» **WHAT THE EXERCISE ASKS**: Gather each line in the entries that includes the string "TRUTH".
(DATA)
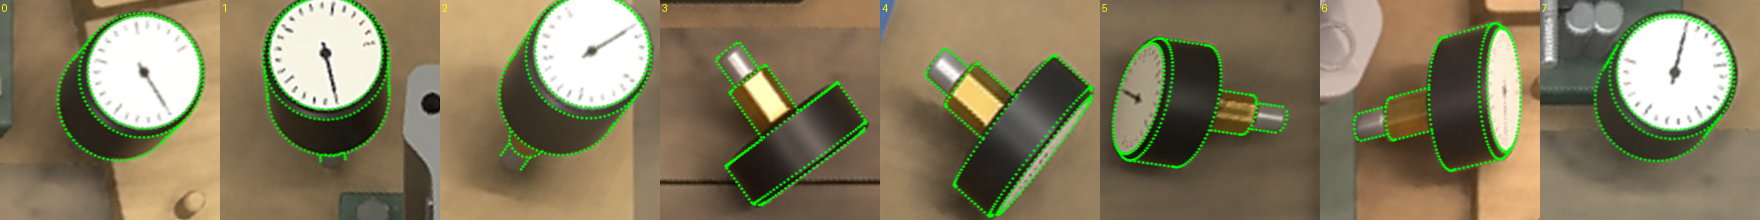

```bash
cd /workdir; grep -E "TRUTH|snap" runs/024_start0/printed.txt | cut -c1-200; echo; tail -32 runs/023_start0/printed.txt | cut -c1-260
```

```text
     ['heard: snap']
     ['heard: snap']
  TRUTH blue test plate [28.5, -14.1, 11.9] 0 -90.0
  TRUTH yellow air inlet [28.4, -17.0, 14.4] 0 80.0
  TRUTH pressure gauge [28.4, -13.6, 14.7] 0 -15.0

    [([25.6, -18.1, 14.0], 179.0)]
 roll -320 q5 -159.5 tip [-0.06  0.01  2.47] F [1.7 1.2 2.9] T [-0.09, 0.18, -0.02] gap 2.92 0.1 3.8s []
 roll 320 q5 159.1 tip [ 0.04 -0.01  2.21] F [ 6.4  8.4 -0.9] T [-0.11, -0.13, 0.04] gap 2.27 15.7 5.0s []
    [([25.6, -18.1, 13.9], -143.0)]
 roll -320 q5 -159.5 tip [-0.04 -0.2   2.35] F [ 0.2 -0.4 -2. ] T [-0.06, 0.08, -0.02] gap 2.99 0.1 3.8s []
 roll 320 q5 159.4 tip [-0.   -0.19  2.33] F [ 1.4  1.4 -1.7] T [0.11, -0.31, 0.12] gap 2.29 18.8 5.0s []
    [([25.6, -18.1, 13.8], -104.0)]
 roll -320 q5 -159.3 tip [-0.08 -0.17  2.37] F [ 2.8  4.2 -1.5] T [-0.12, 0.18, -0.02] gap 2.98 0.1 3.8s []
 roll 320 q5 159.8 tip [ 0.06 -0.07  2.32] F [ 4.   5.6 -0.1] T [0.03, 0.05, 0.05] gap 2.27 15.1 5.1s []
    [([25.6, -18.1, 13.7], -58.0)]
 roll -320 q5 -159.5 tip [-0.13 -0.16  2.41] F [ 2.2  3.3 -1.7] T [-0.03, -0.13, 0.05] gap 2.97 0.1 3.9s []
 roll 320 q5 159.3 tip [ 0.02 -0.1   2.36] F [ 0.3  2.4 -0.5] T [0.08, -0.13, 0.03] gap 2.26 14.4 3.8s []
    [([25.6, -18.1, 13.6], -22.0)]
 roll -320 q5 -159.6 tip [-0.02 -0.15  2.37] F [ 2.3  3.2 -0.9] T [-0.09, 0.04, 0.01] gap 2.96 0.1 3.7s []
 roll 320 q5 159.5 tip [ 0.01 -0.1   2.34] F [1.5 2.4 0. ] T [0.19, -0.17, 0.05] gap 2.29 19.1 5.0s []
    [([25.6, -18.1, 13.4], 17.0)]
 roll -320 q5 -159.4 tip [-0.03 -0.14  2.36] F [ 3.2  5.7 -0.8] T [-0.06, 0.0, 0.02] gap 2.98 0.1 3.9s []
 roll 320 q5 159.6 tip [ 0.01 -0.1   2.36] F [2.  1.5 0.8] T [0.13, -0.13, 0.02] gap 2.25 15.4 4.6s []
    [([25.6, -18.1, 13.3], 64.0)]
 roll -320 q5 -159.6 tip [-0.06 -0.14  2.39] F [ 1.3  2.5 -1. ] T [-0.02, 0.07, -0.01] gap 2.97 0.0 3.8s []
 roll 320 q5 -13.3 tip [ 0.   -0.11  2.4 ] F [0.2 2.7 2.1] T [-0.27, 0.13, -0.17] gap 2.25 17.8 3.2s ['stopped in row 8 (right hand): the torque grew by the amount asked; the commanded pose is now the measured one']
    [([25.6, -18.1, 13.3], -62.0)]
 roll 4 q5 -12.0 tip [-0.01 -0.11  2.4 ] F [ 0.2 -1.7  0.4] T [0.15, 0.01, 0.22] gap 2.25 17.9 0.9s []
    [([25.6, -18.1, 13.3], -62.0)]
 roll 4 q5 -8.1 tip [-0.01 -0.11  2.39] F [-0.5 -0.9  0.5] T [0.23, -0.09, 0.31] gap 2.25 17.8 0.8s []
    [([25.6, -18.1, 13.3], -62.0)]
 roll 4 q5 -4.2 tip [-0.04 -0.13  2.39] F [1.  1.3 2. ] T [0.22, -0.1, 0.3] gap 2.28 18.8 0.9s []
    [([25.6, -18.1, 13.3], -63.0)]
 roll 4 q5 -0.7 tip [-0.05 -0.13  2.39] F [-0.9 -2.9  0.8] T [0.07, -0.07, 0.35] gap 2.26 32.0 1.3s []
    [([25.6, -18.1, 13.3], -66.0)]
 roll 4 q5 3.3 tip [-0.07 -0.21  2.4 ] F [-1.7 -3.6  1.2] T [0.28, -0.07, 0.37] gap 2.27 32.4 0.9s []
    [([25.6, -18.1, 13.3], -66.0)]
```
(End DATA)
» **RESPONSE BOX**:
cd /workdir; grep -E "TRUTH|snap" runs/024_start0/printed.txt | cut -c1-200; echo; tail -32 runs/023_start0/printed.txt | cut -c1-260
  TRUTH blue test plate [28.5, -14.1, 11.9] 0 -90.0
  TRUTH yellow air inlet [28.4, -17.0, 14.4] 0 80.0
  TRUTH pressure gauge [28.4, -13.6, 14.7] 0 -15.0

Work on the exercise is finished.